When even the large firms begin to sacrifice their integrity for the sake of self preservation, its time the buying public stand up and take notice. There is a reason that CBRE’s stock price has plummeted, its due to their decrease in overall sales and leasing activity. They can’t skew those numbers. So how does their deal volume jive with their own market stats...they don’t.
Analysis: The business world needs to regain a level of integrity...what is going on now is making the halcyon days of the 1980’s look amateurish.
The problem with statistics which this writer has brought up before is they often times can paint the wrong picture. That is not to say statistics aren’t valuable. However, accurate and objective statistics are what is needed.
When looking from the outside most non-real estate folks have no idea how the market stats have been derived. Most do not even understand what they mean. The problem is when a company such as CBRE skews its stats in contradiction to known reality by everyone else in the business it is bad because of their status as the biggest and broadest service provider.
So what’s in it for CBRE to skew stats one must ask? If you predominately represent property owners, you want to paint as rosy a picture because it helps their clients the property owners in lease negotiations. And since CBRE represents so many more landlords than anyone else in almost every market area it’s in their best interest to portray a rosy picture.
The problem with stats especially coming from a brokerage service is they don’t disclose how they arrived at their figures. Most brokerages although they use common data sources don't always publish the same results...For example some brokerages only report on office buildings 20,000 sq ft and up, while others go from 10,000 sq. ft and up.

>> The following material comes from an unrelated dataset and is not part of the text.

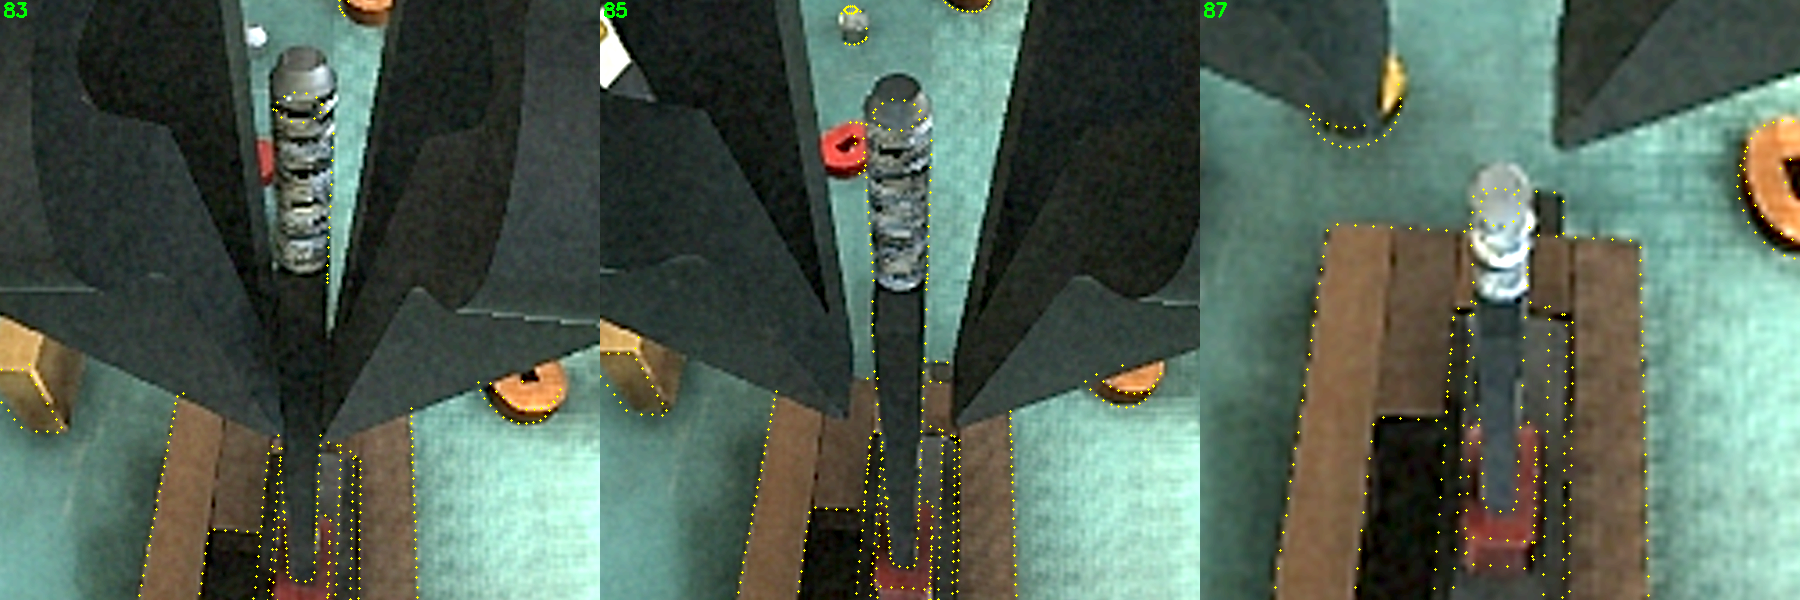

Another example, in a different article on the same topic, one of the CBRE’s head researchers talked about the positive absorption in DC proper. They actually used, according to the statement made in the article, a large space lease renewal in the absorption number. That is just wrong methodology. The space never came onto the market and therefore never came off the market, so its a neutral number and should not have been factored into the absorption rate. By using the renewal it makes it seem as there is so much more leasing activity than there really is.
I
n addition its nothing to get excited about that a 276,000 sq ft renewal took place in a market as large as DC.
The subject article further speaks to how the new "construction pipeline is pretty positive for Northern Virginia," Marianne Swearingen, research manager with CBRE, told CPN today. "It has actually stabilized the market because properties are being built specifically for companies. And the way the market has gone, developers have started to hold back on plans if they can, so there's a more balanced pipeline in Northern Virginia.” The problem with that statement is the fact there is over 4 million square feet of new construction underway to be delivered this year into the beginning of next, and only 20% has been preleased. That is a stabilized pipeline? I don’t think so. Never mind the new construction that is taking place in DC proper of 16 million sq. ft. again with only a 20% pre-leasing ratio. Of course there are not going to be any “new” projects to be built in the foreseeable future. And this is not a stabilized pipeline by any means.
At least they are being accurate about the Suburban Maryland market, as it would be hard to paint a rosy picture on that since there are no amount of stats that can be manipulated to say otherwise.
People within the industry are always asking themselves why brokers have such a bad reputation with the general public, usually one degree higher than used car salesmen, this is a prime example of why the perceptions are bad.
When even the large firms begin to sacrifice their integrity for the sake of self preservation, its time the buying public stand up and take notice. There is a reason that CBRE’s stock price has plummeted, its due to their decrease in overall sales and leasing activity. They can’t skew those numbers. So how does their deal volume jive with their own market stats...they don’t.